Levin stuck by the Senate bill, which calls for creating a commission on the structure of the Air Force to make recommendations for how to go about retiring such aircraft.
“They have to retire aircraft at some point,…the question is whether or not when they do that, particularly when they affect the National Guard, they should be in consultations with the governors and the National Guard,” the SASC chairman said. “That’s what the issue was with the Air Force, that they had a disproportionate impact on the National Guard, way out of proportion to the active duty,…and that they ought to consult with the governors and the National Guard folks, just consult, before they make decisions which have those kinds of impacts.”

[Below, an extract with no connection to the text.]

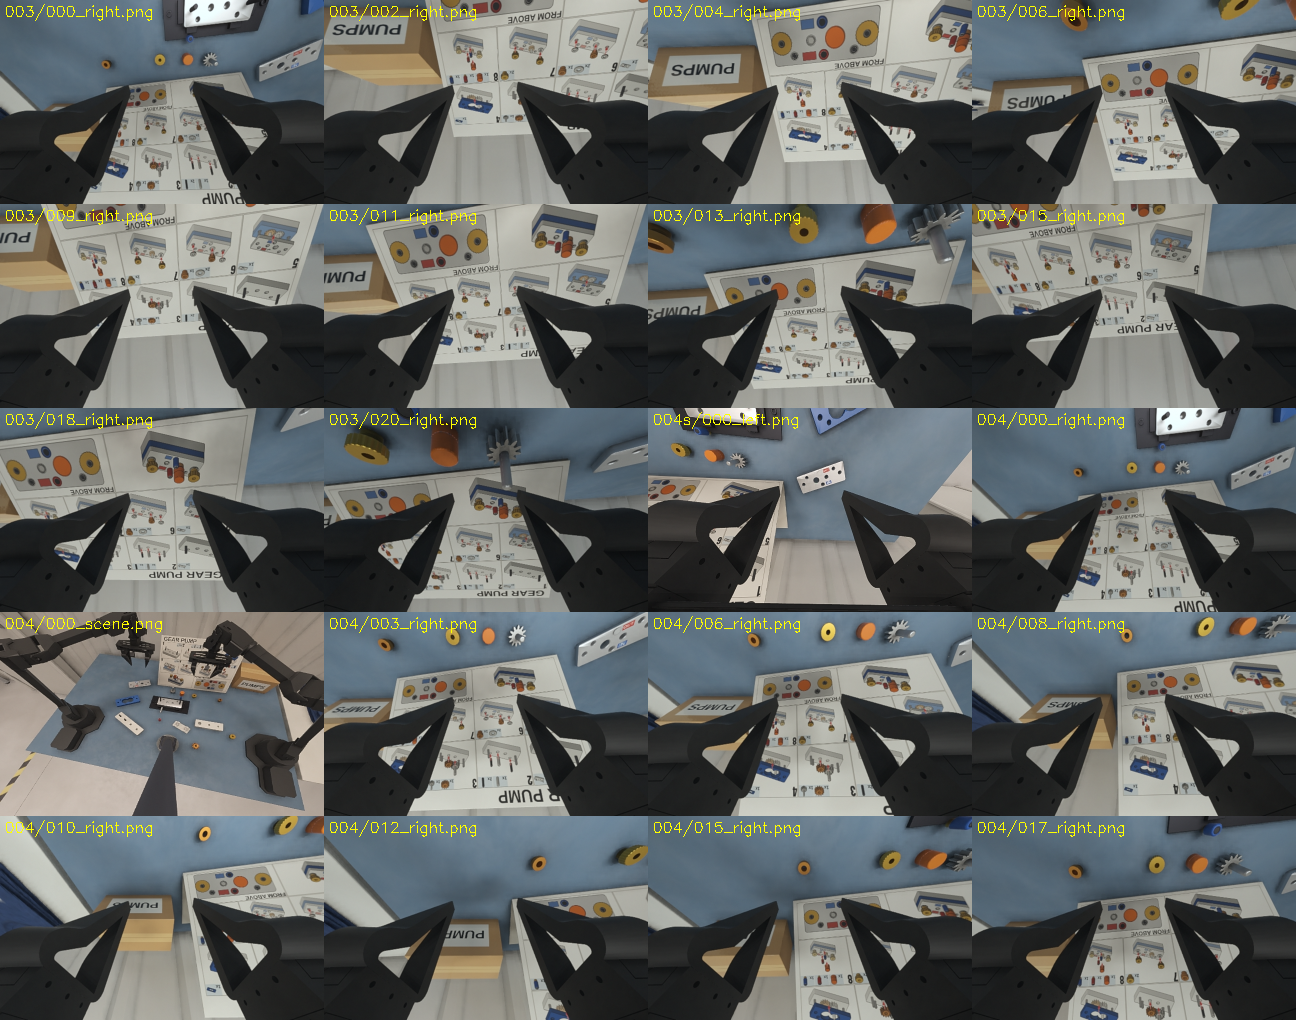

OMB also threatened to veto the defense authorization bill the House passed in May.
HASC and SASC staff have already held informal pre-conference negotiations on a final version the Pentagon legislation. Yet some major issues remain for the committee leaders to decide, aides said. Those include whether to thwart the Pentagon’s alternative-energy development efforts, direct it plan an East Coast missile-defense site, and reject its attempt to kill the Global Hawk Block 30 unmanned aircraft effort.
SASC leaders prepared for the final vote on the defense bill yesterday by clearing a package of 11 amendments via a voice vote without debate. It held a series of similar votes during the previous four days of debate, when it approved more than 100 proposed amendments.
Only a handful of amendments, including those on biofuels and detainees, were acted upon in traditional roll-call votes.